Here are my Lab Updates from Friday & today:
Day----WBC----ANC--------Hgb--------PLT---- Transfusions
30 Jan---150-----2.8----1000---------10.4----------85------------N/A
2 Feb---153-----36.4----31700--------10.6---------131------------N/A
4 Feb---155-----3.9-----????---------9.9----------160------------N/A
6 Feb---157-----3.2-----1500---------10.0---------190------------N/A
9 Feb---160-----6.0-----4000---------11.8---------262------------N/A
12 Feb---163-----3.1----1810---------10.3---------257------------N/A
17 Feb---168-----2.3----1400----------9.4---------246------------N/A
20 Feb---171-----3.1----2200----------9.4---------177------------N/A
24 Feb---175-----2.4----1800---------10.5----------97------------N/A

As I told you in my post on Friday Brandon has been sick, I was finally able to get him into the Dr. this morning. They gave him a breathing treatment & a few prescriptions. His Dr. believes he has bronchitis.

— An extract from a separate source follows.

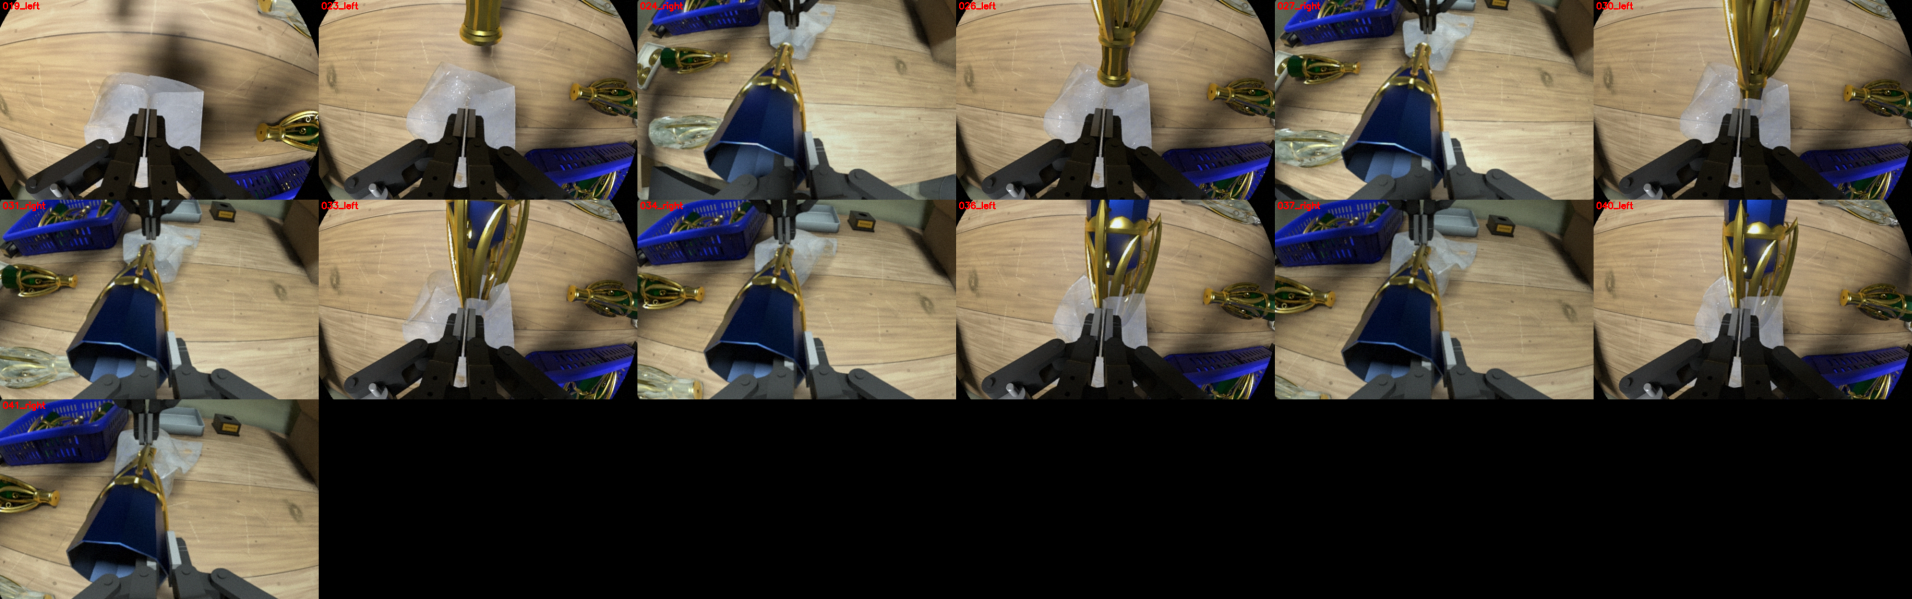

Unfortunately these last few days I have not gotten any better I have gotten a little worse especially with the congestion & runny nose alternating. I was getting pretty paranoid especially with my counts dropping last Tuesday. However I was able to pick up my labs today 7 they have come up some, yes my platelets are still dropping & my ANC has went down a little from Friday but it is still above 1,000 so that is a good thing. I called the James cancer Hospital this morning just to be safe. After reviewing my labs they were comfortable with calling me in a prescription of Zithromax & as long as I don't get worse or any fevers I should be alright, WHEW! I was getting scared they would try to admit me again. I am glad I currently have a little bit of an immune system to fight this bug or I would be back in the hospital for sure.

Over the weekend I felt really good, I even wore a little make up on Saturday night & Mark took me to a meeting. I haven't really wore any make up at all since I got sick. I noticed I still do not have any eye lashes & my eyebrows what little is left are getting thinner by the day.

I am supposed to be going back down to the base tomorrow & Thursday to make up my February drill weekend. My waiver is supposed to be expiring at the end of March but I got a phone call over the weekend that said it is expiring the end of February so I e-mailed my Dr. to get an updated letter with my progress ASAP. If I do not get this sent in soon I may have to go a couple of more months on a medical profile 4 which will not let me participate. I e-mailed my Dr Saturday so I hope we can get it in time for the waiver to stay in place. I thought I had until the end of March & I see my Dr on the 4th so I was going to get the letter then, I must of been having chemo brain, that was happening quite frequently awhile back so it would not surprise me.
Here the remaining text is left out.